Os ministros discutiram sobre a o fator da confissão ser um atenuante na pena. Os ministros concordam que a confissão tem que ser sobre o crime, não apenas sobre o recebimento.

Após a fixação da pena a sessão foi suspensa. Barbosa não disse se vai trazer para a sessão desta segunda-feira (26) a discussão sobre a perda de mandato dos deputados condenados.

Em sessão anterior do julgamento, os ministros se dividiram quanto à acusação de formação de quadrilha. Como houve empate (5 votos pela condenação e 5 votos pela absolvição) ele acabou inocentado.

Após a condenação, Costa Neto disse que iria recorrer contra a punição na OEA (Organização dos Estados Americanos), pedindo um novo julgamento.

Ao longo dos mais de três meses de julgamento, os ministros definiram que o mensalão foi um esquema de desvio de recursos públicos que, misturados a empréstimos fictícios, comprou apoio no Congresso para a formação da base aliada do governo Lula. Dos 37 réus, 25 foram condenados. Com Costa Neto, o Supremo já fixou a pena de 20 condenados.
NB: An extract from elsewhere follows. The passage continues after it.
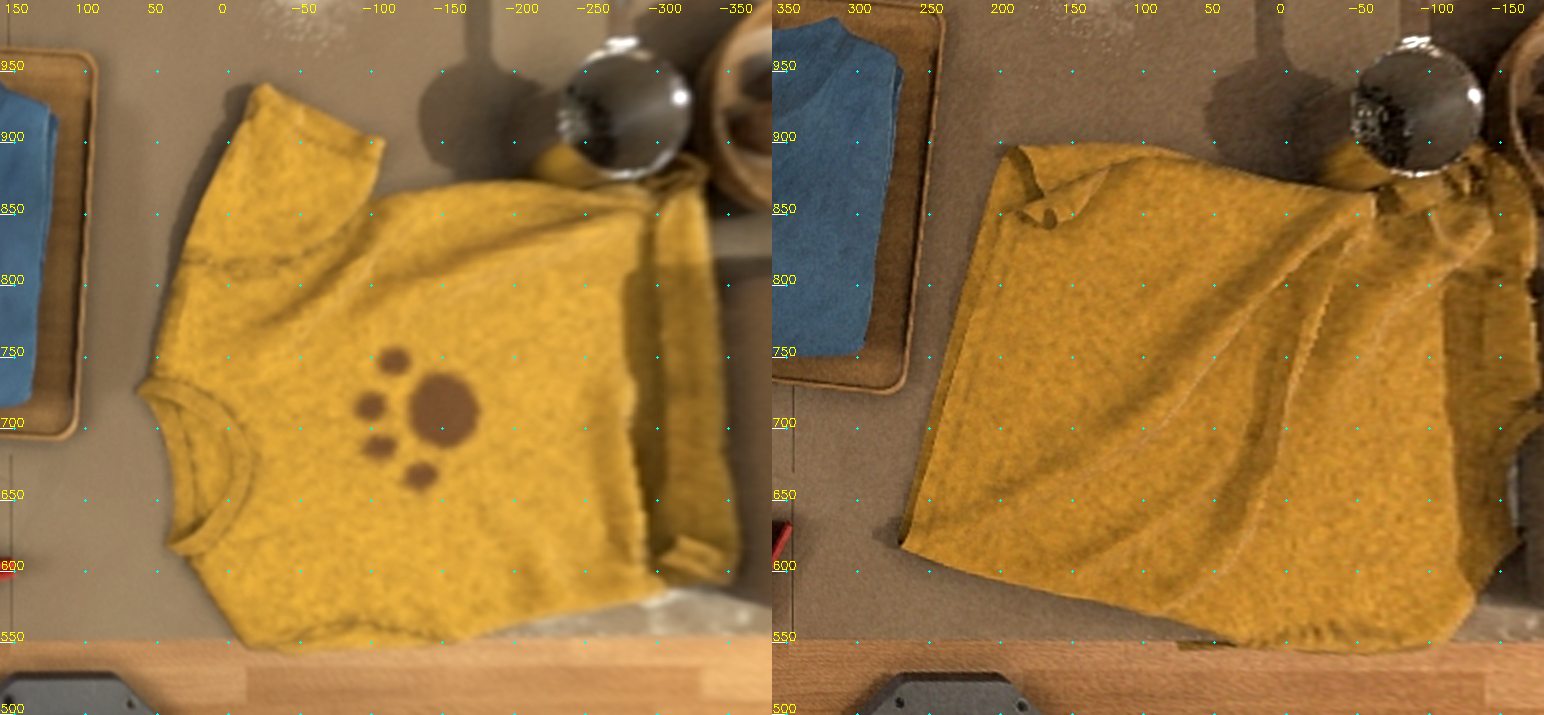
Segundo a acusação do Ministério Público, Costa Neto recebeu R$ 8,8 milhões do valerioduto e usou uma empresa fantasma, a Guaranhuns, para disfarçar a origem do dinheiro. Teria negociado com o PT um acordo para obter os recursos em troca do apoio do PL ao governo no Congresso.

Na época do esquema, ele era deputado federal pelo PL quando o caso do mensalão veio à tona. Renunciou ao mandato para evitar a cassação em 2005 e depois articulou a fusão do PL com o Prona para criar o PR. Ele foi eleito de novo para a Câmara em 2006 e reelegeu-se em 2010.